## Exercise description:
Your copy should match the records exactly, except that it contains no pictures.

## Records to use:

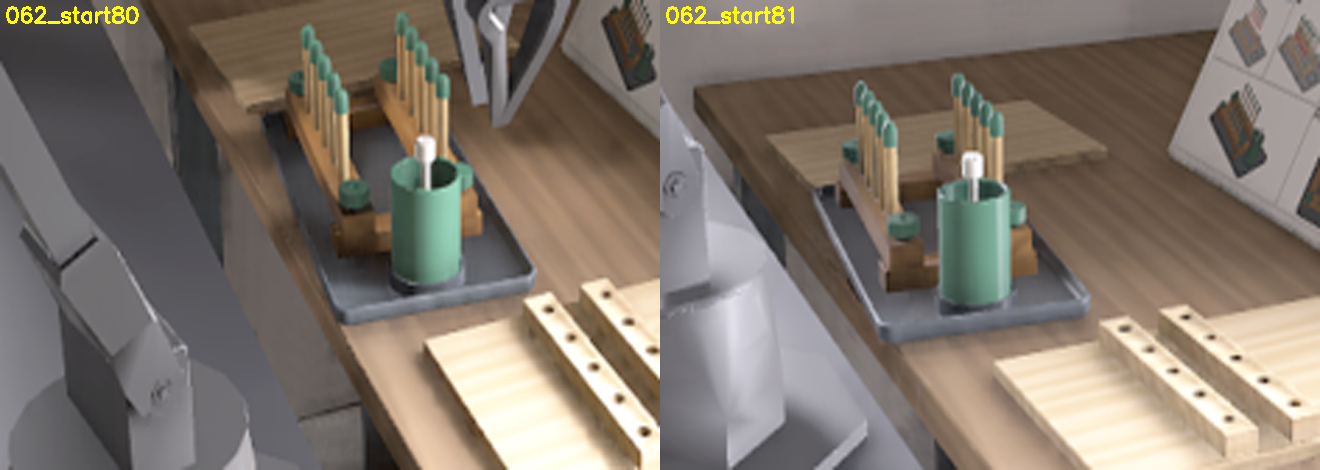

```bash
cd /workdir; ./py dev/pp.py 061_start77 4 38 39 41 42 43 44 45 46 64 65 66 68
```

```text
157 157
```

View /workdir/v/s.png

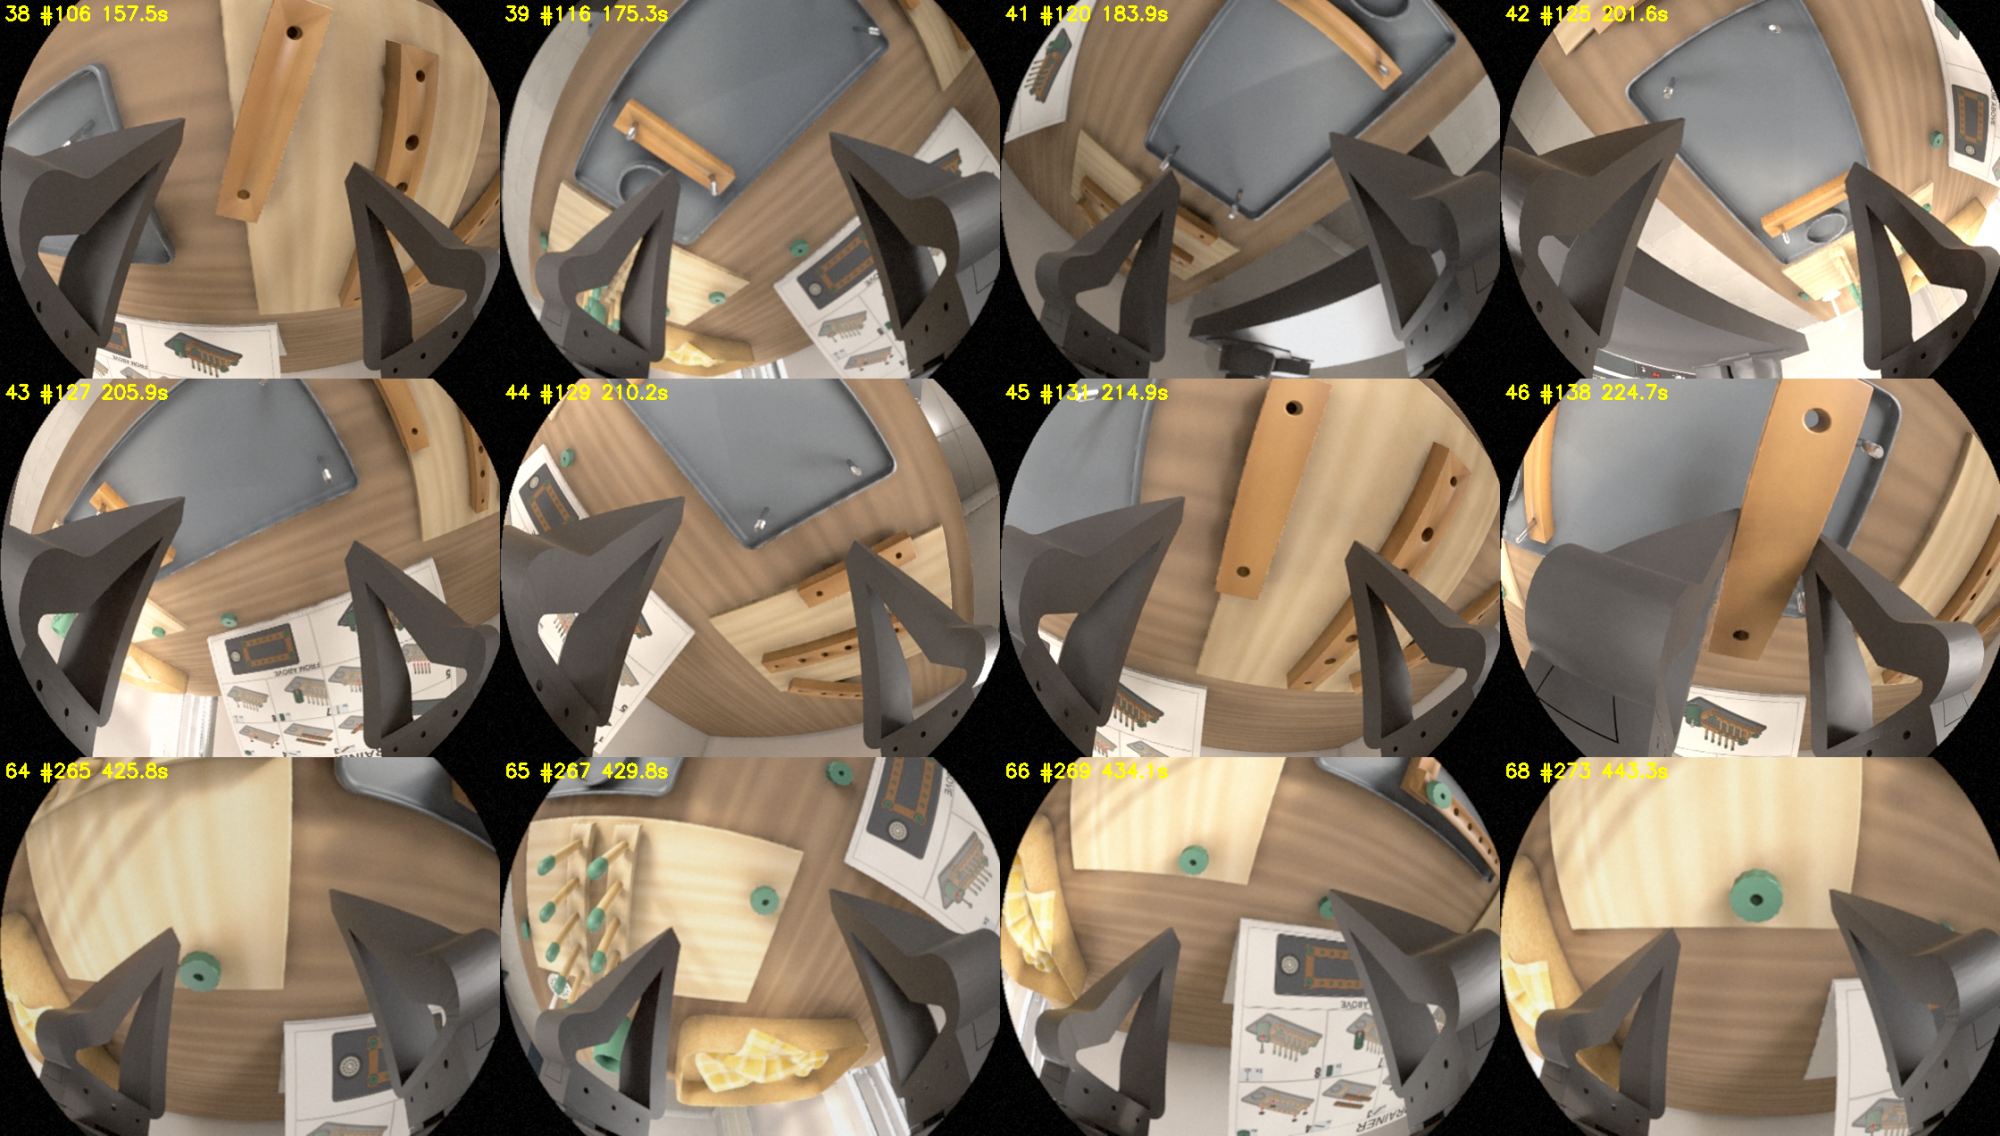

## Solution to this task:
```bash
cd /workdir; ./py dev/pp.py 061_start77 4 38 39 41 42 43 44 45 46 64 65 66 68
```

```text
157 157
```

View /workdir/v/s.png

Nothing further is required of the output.